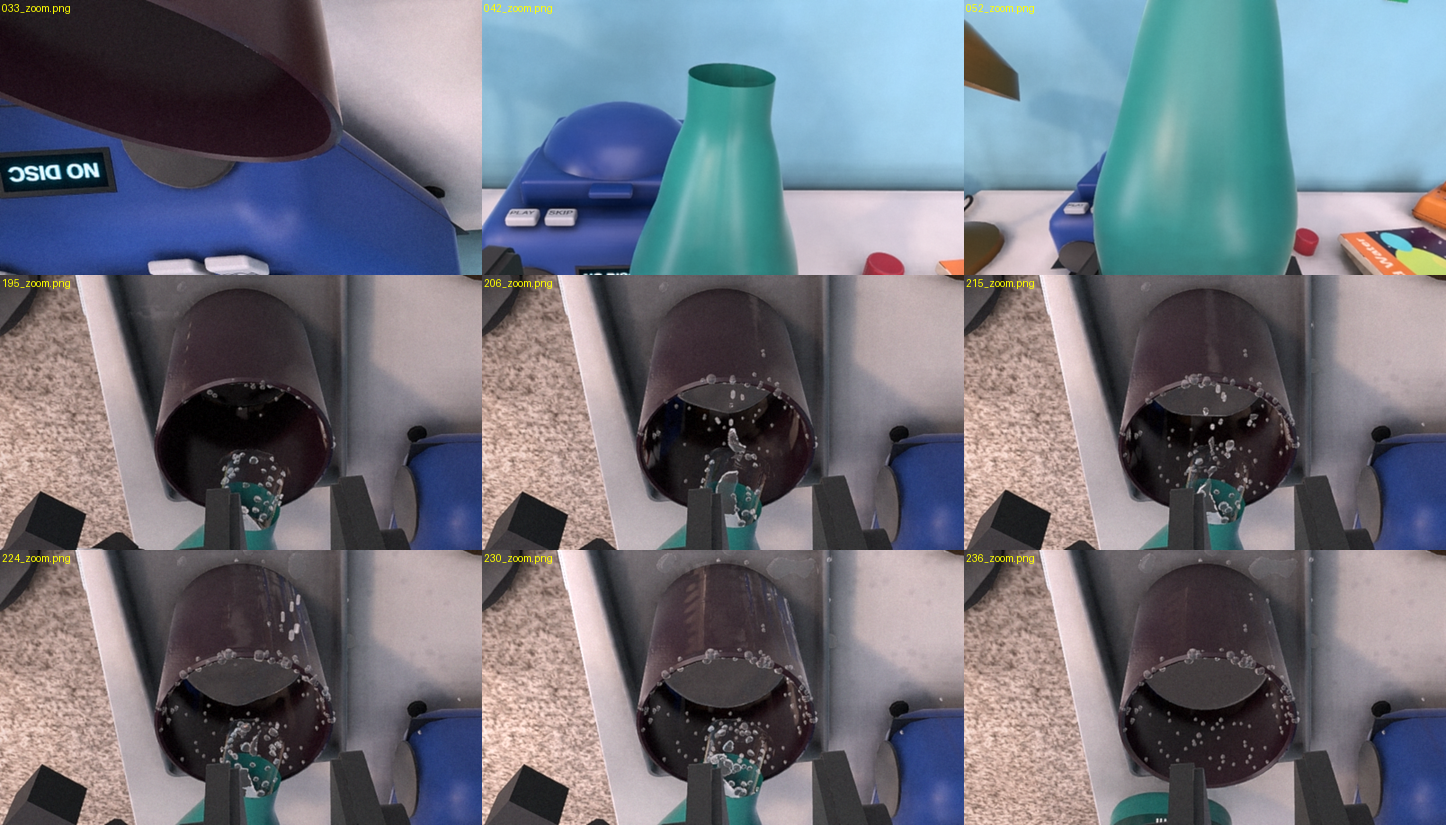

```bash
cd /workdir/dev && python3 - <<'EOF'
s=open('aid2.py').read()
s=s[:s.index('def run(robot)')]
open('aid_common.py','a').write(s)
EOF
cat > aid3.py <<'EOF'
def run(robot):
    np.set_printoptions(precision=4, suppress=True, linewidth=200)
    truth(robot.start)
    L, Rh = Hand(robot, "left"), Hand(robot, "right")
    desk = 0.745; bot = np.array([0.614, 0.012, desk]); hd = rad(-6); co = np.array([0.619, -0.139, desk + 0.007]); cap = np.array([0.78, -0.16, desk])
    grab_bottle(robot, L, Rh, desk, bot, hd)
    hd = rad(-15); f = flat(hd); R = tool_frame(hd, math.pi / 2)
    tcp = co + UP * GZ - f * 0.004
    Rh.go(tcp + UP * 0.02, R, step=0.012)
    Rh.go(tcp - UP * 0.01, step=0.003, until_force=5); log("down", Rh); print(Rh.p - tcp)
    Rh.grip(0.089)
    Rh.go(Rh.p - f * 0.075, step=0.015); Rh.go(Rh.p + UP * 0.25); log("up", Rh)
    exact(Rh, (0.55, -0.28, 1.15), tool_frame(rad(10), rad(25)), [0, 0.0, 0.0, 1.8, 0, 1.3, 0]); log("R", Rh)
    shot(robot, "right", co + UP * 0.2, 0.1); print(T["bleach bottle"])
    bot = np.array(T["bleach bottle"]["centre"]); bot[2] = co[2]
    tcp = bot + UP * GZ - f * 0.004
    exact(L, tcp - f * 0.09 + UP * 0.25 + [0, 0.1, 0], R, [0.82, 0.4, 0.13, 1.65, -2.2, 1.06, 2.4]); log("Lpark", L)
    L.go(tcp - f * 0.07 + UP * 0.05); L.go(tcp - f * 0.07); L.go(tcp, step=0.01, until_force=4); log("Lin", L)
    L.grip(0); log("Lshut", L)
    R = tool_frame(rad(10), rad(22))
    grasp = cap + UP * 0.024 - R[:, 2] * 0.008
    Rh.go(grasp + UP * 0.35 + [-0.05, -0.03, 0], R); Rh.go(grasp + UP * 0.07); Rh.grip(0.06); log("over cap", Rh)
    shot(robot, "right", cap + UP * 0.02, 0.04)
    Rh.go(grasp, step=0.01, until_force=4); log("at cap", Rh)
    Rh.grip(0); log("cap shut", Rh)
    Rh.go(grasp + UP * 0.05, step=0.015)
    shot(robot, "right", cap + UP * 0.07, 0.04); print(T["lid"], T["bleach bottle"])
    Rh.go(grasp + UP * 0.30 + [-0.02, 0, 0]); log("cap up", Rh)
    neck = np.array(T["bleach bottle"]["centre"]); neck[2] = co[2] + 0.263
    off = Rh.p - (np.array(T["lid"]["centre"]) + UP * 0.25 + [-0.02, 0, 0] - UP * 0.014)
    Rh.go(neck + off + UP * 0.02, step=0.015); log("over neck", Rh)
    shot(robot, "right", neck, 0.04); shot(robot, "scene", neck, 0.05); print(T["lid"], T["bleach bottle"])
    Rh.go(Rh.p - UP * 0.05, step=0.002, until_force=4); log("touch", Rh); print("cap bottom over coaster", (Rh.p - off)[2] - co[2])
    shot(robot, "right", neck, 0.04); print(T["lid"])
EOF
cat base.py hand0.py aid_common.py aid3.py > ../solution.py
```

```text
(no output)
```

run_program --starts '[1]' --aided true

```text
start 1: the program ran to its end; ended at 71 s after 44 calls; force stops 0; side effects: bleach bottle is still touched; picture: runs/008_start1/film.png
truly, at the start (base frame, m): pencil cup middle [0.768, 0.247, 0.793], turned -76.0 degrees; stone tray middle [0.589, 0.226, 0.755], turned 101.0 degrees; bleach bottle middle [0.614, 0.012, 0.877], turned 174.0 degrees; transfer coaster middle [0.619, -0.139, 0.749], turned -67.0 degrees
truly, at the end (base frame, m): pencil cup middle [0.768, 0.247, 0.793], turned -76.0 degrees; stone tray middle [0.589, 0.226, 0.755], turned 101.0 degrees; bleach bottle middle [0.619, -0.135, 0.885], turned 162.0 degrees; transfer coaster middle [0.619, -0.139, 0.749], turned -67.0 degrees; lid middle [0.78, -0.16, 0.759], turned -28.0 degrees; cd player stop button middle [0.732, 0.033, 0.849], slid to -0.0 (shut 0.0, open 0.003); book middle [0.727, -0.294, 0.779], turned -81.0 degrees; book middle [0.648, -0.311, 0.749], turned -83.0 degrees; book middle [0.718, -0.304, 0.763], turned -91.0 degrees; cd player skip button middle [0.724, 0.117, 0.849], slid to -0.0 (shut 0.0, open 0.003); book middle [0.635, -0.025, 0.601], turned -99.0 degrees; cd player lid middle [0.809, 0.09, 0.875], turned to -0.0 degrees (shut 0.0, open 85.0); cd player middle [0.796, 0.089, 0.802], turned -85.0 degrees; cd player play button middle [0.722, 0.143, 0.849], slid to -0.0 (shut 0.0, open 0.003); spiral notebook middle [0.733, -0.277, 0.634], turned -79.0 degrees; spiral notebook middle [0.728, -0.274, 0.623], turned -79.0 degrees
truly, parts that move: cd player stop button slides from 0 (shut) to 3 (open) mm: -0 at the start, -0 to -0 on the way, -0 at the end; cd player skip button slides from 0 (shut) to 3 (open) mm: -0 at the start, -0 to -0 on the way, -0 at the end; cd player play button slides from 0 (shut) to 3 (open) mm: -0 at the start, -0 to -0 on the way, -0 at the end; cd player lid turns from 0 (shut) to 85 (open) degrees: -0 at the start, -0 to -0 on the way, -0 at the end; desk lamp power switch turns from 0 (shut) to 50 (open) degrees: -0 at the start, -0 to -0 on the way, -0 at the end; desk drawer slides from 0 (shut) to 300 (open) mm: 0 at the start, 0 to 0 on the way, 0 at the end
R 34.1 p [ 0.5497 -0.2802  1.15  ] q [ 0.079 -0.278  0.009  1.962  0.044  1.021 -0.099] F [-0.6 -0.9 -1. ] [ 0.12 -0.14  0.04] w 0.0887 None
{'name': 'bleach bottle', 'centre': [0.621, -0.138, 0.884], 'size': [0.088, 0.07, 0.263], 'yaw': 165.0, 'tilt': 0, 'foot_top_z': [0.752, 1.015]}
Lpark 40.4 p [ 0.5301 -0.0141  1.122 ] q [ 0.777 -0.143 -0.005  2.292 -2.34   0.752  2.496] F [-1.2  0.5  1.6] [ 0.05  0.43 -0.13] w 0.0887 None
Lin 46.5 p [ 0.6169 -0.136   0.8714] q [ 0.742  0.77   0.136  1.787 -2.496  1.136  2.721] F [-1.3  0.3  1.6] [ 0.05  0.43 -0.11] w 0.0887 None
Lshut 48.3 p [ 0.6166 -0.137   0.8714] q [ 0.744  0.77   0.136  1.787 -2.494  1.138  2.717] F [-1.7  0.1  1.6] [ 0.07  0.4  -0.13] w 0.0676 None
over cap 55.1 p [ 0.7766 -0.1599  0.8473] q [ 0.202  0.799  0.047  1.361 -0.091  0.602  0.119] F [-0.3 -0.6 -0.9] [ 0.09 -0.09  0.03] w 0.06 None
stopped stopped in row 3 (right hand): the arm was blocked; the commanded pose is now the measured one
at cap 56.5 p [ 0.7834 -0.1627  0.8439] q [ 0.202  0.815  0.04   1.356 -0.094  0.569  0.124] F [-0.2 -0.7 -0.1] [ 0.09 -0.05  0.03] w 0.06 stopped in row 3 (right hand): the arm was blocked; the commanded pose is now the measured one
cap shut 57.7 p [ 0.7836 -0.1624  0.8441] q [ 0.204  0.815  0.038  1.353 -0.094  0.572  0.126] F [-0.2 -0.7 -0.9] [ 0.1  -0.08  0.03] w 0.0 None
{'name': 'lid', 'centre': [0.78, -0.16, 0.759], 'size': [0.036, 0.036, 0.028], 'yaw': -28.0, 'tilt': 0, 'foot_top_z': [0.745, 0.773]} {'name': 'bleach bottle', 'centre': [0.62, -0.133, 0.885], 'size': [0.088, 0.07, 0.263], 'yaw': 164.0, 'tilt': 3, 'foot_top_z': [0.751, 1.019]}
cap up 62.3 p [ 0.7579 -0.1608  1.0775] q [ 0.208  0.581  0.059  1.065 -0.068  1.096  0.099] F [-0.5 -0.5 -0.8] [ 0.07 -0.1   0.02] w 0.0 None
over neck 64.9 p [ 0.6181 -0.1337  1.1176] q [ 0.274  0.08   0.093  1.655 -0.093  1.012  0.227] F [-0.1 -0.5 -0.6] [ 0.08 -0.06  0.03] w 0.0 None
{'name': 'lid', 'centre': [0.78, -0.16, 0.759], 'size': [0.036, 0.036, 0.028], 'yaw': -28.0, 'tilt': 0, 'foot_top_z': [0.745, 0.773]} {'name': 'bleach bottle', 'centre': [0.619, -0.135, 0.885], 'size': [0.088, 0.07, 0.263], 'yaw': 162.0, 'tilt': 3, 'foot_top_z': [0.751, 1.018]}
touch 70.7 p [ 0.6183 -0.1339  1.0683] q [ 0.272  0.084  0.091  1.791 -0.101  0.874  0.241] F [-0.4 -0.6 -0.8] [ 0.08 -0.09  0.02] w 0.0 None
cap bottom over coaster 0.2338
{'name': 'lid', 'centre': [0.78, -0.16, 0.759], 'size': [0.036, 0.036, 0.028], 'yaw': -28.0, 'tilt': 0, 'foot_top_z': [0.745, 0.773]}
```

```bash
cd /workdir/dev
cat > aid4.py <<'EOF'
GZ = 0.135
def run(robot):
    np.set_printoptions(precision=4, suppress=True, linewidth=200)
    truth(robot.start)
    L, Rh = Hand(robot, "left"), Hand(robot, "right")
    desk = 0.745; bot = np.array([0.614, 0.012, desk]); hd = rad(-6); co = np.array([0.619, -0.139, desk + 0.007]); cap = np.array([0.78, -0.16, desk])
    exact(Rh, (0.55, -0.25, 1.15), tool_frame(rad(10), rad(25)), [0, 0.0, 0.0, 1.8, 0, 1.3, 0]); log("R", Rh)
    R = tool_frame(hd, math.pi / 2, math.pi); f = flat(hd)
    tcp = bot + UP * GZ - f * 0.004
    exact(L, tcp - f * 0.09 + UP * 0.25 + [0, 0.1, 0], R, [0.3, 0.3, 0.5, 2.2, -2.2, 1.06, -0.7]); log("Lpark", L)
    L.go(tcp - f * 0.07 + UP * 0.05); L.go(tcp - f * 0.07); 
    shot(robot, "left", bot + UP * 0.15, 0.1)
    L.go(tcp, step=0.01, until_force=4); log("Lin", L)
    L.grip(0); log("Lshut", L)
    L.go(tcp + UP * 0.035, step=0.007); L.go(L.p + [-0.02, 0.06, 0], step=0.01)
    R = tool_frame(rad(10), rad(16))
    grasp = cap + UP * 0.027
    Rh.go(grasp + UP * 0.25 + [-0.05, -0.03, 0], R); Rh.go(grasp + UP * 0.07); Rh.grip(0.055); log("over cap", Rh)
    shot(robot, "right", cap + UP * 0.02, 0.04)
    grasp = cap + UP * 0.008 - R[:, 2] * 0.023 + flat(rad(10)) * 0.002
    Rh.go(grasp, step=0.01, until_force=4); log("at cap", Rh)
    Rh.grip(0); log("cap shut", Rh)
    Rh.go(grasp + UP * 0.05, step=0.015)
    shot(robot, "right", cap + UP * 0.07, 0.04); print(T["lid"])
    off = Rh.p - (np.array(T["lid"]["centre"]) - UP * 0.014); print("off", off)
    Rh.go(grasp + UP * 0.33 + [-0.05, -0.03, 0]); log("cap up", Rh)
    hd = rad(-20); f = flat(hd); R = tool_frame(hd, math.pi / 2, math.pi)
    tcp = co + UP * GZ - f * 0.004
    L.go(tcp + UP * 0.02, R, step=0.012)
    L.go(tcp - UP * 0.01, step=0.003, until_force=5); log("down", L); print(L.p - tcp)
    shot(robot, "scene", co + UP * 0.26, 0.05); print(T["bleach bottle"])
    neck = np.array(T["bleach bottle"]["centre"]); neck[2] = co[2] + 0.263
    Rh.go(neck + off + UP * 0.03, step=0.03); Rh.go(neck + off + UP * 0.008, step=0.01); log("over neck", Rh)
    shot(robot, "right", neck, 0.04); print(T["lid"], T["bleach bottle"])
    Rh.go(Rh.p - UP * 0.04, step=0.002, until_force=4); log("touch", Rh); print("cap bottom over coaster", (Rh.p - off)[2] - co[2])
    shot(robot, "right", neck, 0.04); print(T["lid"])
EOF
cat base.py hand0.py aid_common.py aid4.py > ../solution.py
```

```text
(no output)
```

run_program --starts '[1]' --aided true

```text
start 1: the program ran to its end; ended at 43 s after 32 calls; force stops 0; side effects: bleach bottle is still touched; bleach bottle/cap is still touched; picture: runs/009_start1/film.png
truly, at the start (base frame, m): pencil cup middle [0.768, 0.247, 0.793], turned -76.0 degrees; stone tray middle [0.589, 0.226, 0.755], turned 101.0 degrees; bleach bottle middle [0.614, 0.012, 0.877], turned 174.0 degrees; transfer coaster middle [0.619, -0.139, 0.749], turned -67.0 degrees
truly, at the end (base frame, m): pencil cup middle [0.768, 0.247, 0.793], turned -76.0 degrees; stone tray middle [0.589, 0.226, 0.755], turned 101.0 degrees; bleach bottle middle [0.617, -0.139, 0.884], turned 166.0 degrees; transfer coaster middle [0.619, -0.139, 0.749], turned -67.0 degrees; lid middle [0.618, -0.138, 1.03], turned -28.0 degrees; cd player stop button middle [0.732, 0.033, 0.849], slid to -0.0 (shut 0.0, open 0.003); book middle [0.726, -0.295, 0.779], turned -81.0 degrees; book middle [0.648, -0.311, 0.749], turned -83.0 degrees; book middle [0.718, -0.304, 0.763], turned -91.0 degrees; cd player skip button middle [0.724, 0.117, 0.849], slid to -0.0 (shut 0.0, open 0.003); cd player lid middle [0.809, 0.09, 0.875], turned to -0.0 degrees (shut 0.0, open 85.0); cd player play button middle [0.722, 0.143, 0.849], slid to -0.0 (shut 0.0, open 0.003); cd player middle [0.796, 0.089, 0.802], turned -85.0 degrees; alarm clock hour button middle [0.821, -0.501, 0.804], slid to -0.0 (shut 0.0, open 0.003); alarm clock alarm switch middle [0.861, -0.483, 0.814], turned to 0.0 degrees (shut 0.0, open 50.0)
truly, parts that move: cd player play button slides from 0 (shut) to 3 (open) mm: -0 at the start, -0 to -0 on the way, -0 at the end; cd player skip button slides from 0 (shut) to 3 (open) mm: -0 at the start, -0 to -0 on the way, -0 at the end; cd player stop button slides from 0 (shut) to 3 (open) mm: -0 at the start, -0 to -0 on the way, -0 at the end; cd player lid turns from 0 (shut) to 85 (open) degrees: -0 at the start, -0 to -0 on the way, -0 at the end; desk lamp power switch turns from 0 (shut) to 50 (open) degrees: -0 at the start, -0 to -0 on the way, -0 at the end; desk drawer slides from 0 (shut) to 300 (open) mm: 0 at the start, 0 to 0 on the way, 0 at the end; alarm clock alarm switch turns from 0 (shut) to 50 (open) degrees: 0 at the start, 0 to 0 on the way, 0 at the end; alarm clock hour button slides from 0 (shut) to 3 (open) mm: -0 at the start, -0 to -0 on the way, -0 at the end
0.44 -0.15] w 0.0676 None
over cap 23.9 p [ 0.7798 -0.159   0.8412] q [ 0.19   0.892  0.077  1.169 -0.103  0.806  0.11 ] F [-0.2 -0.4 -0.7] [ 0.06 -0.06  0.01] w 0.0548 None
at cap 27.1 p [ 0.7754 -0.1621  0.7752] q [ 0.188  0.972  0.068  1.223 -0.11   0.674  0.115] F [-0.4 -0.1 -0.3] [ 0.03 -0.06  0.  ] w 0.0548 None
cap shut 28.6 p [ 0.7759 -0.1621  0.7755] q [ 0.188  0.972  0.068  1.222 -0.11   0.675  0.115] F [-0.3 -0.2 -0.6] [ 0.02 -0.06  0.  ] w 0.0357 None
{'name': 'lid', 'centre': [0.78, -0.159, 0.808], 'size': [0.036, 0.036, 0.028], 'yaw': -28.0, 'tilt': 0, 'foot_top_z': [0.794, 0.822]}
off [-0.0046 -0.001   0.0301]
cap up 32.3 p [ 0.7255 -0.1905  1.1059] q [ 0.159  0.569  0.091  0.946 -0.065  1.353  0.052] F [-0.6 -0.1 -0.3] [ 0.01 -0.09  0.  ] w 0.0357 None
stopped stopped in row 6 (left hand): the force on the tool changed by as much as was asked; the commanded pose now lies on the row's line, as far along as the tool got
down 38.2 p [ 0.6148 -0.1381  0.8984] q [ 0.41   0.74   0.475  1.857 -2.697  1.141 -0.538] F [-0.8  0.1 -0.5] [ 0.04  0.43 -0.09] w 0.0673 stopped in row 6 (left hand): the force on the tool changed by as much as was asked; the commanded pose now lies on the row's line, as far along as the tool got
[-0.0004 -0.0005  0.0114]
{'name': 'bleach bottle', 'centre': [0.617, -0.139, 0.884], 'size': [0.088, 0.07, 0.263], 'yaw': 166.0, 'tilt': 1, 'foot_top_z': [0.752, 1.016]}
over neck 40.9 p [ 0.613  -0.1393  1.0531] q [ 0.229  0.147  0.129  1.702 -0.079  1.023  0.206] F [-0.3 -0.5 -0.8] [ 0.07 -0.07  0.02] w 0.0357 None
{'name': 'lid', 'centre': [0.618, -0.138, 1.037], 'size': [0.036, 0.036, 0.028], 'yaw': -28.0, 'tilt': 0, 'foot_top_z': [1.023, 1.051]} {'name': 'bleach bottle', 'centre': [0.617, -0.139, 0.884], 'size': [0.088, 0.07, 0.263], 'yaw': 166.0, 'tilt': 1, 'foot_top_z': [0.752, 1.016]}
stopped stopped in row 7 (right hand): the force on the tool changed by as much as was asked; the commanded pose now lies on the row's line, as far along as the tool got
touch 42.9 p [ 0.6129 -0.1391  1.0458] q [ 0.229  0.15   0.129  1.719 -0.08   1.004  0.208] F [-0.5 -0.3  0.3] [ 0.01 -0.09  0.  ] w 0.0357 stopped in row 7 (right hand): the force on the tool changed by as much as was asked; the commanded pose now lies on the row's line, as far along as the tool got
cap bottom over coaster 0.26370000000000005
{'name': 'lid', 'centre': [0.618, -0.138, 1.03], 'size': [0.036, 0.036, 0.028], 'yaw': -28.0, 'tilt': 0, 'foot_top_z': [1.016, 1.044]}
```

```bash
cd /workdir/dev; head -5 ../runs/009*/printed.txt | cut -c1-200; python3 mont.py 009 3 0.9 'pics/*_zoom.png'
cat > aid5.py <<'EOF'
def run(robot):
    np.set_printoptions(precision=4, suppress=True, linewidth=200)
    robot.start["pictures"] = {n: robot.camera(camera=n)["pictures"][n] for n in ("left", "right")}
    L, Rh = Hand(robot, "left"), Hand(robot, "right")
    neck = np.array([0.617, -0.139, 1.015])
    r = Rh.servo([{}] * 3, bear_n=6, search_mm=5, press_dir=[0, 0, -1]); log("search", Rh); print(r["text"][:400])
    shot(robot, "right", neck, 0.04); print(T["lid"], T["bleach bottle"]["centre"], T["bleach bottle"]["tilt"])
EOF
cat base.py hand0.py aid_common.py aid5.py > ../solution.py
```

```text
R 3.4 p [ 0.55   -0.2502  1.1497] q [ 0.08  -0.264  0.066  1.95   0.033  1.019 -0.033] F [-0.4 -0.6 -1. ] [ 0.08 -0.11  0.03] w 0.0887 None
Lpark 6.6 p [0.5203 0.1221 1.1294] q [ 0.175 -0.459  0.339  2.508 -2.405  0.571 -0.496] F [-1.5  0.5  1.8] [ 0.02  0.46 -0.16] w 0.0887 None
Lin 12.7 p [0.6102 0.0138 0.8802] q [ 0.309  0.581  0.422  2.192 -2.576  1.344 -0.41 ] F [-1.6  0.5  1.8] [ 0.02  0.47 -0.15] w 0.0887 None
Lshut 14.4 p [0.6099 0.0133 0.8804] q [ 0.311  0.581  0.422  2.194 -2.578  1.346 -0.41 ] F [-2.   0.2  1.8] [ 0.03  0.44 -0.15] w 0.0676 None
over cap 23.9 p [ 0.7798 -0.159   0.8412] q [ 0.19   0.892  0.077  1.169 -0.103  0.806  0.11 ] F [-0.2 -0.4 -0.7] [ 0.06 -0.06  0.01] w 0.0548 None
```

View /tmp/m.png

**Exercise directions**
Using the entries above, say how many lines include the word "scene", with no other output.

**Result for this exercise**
2